Early on, we instituted Thursday theme nights with a few rules: We had to decorate the table with only items from around the house and everyone got a turn to pick a theme (with some help choosing the menu, playlist, and after-dinner movie). We’ve had Space Night where 9-year old Zeke resurrected his Halloween astronaut costume, we cut stars from Amazon boxes and hung them all over the kitchen, and watched The Martian. We had ’80s Night in which 11-year-old Willa wore my vintage charm necklace and we decorated the table with roller skates and scrunchies and consumed Crush orange soda and TV dinners. Prom Night—my pick—featured corsages and boutonnieres made from tissue paper, rainbow sorbet punch, and slow (hilarious) dancing. We even did a Luau Night with the grandparents safely on their deck, to make up for their missed anniversary trip this past summer. Everyone wore leis and Hawaiian shirts and we all tried Spam for the first time—it wasn’t terrible. It will forever live on as the Themed Thursday to beat when my parents surprised everyone with the Kona Ice Truck.
I think, maybe, this is a good thing. Forced togetherness. Slowing down our lives and mostly confining ourselves to our small dead-end street for a brief time. Because even though right now, it feels like f o r e v e r, it’s not. This will be just a brief blip on our family’s trajectory. A year (goodness, please let it only be a year) in a lifetime of adventures.
Our house is small for our sizable family, but it mostly feels pretty perfect. We’ve done the big, old, charming house—read fixer upper—and it didn’t feel like us. It caused stress and hardship and almost felt like a life sentence. We had to be there all the time to justify the money we spent on buying and fixing it. But this house is forgiving to both our movement and our idleness. “Go for a hike,” it whispers to me. “Get out for a bit, it’s okay.” And I did, we all did, in the spring when the roads were as clear as the trails. But pulling into the driveway each afternoon, as the golden hour cast her spell, I would breathe a sigh of relief. Home. There was the round dining room table, tucked between two windows, that’s often bathed in light. A bar cart that has never been used more. A desk—whose installation almost caused a divorce—squeezed behind a door in my oldest son’s bedroom. A couch that is so beaten down the springs lost their groove long ago, but is well-loved. We can’t all fit on it anymore, as our teen is now the size of an adult, but we try.

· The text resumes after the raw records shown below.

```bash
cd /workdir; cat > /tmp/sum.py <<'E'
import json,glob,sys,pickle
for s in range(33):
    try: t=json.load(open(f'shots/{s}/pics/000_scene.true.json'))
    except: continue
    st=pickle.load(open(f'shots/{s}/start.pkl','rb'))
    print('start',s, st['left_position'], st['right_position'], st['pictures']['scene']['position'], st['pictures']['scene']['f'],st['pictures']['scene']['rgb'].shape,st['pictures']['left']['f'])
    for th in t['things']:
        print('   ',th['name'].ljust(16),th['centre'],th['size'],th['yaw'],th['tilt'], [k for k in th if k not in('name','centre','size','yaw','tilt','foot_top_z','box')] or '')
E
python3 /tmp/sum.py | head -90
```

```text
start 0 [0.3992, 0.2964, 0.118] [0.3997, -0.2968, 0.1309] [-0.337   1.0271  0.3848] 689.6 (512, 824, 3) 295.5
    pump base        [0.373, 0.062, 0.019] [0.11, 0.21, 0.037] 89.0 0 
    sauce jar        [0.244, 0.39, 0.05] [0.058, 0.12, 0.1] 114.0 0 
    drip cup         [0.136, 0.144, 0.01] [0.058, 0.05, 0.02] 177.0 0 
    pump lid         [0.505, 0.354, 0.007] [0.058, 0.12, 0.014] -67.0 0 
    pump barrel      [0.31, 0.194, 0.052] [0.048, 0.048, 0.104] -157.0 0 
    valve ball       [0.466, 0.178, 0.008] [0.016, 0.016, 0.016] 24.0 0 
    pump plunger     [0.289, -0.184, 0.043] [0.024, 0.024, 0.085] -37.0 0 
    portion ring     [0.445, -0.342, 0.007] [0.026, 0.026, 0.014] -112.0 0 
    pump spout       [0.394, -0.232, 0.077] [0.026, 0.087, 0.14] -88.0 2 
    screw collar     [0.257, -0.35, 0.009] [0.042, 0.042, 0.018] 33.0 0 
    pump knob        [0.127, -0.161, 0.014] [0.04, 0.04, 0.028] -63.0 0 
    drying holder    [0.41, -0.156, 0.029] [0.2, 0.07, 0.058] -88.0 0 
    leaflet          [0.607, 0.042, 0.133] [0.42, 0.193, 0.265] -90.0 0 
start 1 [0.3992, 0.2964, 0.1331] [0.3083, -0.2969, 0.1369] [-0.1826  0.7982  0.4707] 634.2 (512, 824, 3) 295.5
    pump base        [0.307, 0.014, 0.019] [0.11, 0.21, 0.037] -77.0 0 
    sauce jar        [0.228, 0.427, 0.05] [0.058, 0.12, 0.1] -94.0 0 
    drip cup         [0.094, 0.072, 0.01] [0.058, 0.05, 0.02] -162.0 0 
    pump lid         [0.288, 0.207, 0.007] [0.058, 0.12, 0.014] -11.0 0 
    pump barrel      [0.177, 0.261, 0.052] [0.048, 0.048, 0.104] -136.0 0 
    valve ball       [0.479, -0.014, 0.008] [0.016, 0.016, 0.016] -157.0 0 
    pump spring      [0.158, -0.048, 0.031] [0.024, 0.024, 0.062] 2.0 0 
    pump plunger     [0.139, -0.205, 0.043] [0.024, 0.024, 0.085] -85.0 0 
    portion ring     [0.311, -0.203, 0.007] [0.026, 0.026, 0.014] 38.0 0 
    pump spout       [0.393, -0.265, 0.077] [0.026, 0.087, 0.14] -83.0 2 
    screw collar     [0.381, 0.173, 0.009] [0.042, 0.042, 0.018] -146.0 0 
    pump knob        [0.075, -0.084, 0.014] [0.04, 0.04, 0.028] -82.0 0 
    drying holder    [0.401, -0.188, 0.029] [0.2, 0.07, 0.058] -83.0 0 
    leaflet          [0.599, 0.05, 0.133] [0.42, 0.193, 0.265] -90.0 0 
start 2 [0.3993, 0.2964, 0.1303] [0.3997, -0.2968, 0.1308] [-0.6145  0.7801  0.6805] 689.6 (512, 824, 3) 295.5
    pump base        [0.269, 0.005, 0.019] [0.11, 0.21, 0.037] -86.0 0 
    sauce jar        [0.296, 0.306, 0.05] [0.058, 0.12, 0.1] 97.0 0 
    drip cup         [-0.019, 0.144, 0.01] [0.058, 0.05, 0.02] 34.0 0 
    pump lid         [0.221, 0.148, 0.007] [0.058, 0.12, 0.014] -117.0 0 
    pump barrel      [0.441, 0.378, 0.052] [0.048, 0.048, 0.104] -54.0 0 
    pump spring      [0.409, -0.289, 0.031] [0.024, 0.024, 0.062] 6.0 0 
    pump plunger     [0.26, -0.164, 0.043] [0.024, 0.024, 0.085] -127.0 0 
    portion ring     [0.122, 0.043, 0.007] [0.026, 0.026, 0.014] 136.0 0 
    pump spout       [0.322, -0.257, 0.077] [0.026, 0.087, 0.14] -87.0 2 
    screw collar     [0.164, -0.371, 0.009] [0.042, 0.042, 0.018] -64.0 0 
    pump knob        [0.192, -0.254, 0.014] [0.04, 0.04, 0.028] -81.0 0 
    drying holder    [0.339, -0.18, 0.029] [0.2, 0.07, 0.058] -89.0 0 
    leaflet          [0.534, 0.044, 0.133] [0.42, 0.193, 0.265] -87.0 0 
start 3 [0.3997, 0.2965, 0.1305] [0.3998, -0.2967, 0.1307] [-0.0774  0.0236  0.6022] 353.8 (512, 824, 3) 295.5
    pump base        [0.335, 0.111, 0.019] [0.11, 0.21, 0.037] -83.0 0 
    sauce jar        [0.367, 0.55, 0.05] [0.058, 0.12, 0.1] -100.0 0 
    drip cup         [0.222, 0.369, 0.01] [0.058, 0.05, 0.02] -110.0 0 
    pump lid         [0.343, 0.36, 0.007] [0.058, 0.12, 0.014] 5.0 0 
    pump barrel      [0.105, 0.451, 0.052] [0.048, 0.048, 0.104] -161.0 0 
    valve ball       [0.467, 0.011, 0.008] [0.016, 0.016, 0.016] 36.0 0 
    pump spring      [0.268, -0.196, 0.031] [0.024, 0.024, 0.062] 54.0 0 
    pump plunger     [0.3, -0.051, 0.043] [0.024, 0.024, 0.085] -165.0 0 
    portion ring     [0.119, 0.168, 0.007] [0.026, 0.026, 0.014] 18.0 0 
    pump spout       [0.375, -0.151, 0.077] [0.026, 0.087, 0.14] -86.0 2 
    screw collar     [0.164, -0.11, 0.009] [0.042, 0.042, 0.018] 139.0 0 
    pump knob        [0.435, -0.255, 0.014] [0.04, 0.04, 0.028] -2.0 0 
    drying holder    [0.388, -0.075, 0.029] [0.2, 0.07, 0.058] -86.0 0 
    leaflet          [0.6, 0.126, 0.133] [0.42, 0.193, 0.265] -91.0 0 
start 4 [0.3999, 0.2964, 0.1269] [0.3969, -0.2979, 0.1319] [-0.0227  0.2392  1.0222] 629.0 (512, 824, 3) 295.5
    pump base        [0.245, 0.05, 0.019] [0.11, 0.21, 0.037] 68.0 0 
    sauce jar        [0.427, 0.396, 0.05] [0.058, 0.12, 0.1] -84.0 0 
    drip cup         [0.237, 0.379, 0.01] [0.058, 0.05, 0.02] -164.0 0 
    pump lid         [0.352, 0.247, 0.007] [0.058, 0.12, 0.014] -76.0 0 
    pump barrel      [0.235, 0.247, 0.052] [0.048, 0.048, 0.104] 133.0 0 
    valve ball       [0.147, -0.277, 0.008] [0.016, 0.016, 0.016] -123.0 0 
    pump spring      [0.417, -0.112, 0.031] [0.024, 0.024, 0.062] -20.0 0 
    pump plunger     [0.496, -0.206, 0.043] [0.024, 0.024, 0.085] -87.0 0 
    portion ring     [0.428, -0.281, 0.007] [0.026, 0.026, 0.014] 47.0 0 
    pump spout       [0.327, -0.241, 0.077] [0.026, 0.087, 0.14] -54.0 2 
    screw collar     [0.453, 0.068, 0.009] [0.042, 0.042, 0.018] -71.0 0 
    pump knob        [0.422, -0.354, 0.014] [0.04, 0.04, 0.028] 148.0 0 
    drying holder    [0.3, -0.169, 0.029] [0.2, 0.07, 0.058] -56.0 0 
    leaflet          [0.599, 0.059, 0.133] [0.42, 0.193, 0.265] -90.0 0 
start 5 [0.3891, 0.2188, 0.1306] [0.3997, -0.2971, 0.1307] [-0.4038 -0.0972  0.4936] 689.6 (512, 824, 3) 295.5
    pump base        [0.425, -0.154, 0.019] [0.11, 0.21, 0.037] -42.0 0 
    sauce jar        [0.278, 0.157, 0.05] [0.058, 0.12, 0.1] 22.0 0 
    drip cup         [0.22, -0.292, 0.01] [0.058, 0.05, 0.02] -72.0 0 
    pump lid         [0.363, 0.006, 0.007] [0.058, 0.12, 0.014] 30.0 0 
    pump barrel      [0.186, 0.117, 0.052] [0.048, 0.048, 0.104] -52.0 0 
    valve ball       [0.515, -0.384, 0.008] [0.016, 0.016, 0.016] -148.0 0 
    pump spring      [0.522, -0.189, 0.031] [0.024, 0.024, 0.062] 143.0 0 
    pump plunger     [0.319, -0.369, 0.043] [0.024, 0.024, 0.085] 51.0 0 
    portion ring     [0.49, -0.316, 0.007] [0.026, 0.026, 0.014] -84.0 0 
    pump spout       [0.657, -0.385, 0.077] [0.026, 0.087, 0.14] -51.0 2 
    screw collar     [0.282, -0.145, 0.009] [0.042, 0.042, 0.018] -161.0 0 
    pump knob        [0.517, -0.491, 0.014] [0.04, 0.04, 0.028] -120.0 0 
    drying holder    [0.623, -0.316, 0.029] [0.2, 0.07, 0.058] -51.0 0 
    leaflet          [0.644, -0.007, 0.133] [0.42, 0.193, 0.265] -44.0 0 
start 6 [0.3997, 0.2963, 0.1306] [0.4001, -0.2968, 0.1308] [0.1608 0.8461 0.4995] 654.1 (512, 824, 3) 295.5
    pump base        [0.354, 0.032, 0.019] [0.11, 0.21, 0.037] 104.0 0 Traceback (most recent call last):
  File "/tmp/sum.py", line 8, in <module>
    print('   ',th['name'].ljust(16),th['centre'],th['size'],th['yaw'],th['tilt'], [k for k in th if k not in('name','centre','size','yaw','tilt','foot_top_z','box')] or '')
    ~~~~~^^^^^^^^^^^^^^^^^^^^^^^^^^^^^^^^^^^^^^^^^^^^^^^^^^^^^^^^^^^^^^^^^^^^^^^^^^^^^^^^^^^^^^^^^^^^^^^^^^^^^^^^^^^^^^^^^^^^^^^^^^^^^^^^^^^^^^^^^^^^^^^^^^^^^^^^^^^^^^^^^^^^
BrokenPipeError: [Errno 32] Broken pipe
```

Sure, there is fighting and negotiating and threats (mostly mine)—which our thin walls publicly reveal. But I’ve also witnessed four heads huddled together—a teenager, a tween, and two “annoying little twin brothers”—playing video games and Ping-Pong and watching movies, with no outside distraction for hours.
And, that’s all we can really ask for as we watch the seasons change once again from our home. Every morning, I’m back on my porch a few minutes before the chaos of virtual school and work begins, a blanket wrapped once again around my shoulders. Each day is filled with uncertainty, but I watch it from a place of comfort—and that’s plenty for now.